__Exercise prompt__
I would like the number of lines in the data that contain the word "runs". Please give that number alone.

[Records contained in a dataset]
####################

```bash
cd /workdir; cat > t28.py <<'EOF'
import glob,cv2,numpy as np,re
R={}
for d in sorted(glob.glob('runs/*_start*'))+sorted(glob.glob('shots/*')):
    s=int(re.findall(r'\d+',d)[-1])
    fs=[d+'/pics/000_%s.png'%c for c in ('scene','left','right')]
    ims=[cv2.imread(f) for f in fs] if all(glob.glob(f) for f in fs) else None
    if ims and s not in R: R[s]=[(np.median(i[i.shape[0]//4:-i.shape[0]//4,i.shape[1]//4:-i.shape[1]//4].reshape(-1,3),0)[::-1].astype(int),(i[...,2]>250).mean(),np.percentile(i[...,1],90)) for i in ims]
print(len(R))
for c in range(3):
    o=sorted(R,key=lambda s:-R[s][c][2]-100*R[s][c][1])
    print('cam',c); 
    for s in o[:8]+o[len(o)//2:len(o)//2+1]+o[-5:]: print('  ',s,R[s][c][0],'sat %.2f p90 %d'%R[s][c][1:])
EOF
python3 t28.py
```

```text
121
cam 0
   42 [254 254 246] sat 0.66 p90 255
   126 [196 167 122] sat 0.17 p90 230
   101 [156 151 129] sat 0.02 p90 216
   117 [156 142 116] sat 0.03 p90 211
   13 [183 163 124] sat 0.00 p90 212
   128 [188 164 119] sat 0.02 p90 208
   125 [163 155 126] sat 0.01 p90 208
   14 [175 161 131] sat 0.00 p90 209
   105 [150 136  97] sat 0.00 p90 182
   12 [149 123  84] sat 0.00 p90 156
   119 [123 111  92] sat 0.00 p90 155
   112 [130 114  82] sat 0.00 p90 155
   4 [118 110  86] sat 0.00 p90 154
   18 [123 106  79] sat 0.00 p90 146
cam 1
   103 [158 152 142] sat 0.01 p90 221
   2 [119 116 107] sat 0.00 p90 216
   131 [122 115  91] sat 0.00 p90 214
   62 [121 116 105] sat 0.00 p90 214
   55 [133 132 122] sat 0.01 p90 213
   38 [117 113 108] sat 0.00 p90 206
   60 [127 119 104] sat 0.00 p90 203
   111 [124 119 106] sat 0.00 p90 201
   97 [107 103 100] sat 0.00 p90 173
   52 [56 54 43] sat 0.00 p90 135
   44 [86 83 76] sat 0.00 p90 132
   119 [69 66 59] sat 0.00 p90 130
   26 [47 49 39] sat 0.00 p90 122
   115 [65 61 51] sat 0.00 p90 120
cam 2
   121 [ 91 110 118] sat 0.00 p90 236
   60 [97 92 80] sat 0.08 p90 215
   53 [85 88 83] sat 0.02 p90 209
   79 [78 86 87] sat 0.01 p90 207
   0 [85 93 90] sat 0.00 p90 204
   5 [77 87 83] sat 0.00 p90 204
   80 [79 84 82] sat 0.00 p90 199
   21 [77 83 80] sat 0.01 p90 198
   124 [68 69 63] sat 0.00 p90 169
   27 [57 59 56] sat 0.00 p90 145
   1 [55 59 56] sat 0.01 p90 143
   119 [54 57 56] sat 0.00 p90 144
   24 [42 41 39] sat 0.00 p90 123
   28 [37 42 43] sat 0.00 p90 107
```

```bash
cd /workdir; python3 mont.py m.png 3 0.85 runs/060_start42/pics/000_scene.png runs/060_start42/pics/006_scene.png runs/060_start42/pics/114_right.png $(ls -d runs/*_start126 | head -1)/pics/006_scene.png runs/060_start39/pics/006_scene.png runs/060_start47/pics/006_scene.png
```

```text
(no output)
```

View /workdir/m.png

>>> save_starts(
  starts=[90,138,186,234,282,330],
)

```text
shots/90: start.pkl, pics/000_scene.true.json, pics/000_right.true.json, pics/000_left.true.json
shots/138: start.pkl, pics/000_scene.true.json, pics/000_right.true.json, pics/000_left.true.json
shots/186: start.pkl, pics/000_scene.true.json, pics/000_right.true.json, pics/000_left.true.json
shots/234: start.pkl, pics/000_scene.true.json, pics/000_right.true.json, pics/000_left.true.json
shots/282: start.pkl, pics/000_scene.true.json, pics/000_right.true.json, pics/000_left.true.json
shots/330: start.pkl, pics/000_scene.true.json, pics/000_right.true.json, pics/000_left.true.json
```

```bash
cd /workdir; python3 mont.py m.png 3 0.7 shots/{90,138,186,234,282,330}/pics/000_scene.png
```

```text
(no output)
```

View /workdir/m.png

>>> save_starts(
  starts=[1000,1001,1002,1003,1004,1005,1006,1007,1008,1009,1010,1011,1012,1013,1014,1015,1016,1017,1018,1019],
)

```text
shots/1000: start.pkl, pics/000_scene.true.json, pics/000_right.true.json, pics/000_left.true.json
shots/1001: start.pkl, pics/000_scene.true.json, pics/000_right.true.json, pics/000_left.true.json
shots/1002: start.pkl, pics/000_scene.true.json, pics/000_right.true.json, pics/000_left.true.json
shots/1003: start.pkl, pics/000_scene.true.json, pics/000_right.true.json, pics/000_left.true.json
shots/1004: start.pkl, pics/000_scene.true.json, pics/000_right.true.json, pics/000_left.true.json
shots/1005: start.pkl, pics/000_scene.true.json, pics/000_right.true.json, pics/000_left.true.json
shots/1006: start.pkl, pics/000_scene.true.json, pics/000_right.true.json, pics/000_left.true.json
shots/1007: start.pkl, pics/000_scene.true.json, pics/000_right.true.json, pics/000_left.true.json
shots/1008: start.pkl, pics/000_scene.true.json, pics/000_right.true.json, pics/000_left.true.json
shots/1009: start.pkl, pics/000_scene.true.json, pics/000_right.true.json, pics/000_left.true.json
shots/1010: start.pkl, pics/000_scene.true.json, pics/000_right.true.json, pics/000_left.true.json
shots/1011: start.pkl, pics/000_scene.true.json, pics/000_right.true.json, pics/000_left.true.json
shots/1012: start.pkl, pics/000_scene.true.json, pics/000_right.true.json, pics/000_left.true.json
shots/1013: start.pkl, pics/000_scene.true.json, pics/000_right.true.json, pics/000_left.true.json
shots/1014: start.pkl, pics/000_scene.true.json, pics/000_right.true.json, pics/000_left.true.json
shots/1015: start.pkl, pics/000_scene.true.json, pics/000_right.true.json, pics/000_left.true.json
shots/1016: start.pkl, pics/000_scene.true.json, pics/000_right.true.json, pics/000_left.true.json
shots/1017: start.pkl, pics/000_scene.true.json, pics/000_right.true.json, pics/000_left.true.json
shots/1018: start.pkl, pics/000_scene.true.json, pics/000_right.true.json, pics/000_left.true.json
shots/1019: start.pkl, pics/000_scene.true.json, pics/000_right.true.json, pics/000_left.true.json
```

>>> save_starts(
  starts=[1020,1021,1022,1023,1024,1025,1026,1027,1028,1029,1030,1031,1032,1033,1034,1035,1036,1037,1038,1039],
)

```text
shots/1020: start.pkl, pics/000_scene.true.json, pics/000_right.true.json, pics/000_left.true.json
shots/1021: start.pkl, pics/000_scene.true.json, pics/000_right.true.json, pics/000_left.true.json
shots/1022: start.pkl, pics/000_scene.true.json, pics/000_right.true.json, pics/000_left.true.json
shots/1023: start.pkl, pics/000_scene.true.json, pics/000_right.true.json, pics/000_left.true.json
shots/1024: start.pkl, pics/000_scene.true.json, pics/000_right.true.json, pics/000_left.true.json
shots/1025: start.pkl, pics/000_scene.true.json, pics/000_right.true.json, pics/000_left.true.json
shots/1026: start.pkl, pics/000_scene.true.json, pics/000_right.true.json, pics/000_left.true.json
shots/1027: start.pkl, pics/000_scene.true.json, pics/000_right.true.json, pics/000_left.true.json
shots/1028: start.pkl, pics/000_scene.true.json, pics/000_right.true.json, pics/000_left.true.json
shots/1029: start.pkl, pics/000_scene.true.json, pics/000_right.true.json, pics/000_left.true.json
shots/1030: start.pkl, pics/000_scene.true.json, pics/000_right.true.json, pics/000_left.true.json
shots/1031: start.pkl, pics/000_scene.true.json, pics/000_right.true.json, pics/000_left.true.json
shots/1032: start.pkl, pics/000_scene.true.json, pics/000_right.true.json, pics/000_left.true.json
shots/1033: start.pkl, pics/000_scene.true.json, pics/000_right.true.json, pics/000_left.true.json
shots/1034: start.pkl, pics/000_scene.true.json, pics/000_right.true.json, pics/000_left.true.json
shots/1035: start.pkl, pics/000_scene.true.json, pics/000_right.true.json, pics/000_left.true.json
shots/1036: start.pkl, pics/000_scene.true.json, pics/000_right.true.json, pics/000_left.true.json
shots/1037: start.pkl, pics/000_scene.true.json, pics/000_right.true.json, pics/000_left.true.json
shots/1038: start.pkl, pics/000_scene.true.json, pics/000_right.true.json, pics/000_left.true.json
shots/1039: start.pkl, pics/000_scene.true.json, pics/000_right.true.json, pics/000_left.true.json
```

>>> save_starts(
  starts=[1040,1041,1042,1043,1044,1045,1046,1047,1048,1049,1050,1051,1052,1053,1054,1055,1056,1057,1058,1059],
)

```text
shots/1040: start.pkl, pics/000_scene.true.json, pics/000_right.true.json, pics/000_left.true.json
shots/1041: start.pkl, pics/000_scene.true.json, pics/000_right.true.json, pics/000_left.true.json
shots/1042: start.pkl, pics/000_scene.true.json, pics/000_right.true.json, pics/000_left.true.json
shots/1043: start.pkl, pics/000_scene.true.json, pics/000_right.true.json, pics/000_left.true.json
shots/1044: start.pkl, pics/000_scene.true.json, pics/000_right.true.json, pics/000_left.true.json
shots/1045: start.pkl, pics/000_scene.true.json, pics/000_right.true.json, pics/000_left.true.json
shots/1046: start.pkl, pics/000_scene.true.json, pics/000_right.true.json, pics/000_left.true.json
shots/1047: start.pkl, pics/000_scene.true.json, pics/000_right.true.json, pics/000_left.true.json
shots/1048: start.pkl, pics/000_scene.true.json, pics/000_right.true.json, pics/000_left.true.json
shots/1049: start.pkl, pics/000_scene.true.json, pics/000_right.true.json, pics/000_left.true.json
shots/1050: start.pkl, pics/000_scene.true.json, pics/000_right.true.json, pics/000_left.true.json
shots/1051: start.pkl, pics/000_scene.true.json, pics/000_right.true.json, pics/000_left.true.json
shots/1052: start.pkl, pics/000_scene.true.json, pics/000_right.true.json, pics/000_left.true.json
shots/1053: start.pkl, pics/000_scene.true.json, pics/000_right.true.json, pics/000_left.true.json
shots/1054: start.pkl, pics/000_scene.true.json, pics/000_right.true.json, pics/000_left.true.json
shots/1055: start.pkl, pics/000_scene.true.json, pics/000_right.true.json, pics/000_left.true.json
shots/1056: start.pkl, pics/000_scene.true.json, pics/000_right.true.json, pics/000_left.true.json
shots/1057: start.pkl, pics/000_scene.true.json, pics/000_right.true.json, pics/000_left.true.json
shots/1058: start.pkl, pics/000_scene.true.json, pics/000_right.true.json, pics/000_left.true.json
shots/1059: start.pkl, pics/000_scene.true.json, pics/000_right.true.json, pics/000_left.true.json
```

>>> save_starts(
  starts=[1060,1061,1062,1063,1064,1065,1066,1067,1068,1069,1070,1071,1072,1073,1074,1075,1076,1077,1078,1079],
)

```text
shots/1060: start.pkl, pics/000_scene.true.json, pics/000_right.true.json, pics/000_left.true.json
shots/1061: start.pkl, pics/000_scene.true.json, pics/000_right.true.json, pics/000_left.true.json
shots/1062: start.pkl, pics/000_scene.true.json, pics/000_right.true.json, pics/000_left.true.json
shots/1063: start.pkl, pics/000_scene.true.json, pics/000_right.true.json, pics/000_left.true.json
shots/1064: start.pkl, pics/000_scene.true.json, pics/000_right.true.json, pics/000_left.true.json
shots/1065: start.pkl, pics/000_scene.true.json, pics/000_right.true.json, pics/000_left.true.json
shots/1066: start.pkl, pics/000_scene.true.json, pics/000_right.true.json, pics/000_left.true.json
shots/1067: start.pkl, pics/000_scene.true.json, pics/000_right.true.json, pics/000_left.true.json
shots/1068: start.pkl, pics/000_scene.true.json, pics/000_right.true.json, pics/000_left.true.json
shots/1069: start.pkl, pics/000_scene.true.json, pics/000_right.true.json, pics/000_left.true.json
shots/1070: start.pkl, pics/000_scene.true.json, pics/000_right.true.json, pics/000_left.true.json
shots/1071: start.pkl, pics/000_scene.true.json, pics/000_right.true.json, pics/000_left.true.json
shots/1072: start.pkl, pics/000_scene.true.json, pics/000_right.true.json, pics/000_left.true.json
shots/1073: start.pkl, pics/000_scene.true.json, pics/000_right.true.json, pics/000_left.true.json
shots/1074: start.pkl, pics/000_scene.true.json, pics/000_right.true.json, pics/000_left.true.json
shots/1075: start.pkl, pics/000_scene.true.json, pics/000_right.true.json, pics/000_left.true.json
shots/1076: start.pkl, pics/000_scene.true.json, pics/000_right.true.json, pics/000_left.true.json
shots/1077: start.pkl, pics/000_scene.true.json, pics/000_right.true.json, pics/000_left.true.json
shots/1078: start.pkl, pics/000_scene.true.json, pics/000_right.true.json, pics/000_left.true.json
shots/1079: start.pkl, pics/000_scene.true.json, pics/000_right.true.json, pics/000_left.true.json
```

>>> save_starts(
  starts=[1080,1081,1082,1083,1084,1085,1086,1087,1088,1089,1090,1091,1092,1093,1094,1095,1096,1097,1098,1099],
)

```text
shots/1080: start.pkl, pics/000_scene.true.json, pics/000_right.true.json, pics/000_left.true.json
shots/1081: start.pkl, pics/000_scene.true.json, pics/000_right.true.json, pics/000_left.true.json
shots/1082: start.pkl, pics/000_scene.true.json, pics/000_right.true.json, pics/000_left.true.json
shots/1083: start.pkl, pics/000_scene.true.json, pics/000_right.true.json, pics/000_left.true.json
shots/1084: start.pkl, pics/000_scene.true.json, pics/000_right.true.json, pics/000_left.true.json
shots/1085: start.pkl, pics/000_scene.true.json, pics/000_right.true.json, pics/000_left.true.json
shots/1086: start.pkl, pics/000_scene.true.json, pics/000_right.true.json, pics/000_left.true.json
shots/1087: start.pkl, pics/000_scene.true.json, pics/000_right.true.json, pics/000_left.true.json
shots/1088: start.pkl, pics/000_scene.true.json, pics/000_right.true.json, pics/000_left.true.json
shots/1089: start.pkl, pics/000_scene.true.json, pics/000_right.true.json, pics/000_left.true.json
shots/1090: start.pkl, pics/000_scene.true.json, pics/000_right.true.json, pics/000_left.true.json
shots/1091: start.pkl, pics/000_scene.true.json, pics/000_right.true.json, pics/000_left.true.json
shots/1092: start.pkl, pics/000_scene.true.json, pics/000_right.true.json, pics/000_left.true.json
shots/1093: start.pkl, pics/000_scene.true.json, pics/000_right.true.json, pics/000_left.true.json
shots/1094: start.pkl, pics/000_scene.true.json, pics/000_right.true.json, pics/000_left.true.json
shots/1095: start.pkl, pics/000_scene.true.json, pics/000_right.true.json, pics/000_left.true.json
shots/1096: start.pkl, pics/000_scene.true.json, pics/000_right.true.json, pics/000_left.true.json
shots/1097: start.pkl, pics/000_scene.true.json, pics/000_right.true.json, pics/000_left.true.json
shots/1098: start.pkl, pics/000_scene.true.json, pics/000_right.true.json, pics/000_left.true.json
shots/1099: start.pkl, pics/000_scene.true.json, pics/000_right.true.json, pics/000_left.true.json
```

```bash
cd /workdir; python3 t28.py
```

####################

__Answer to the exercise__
2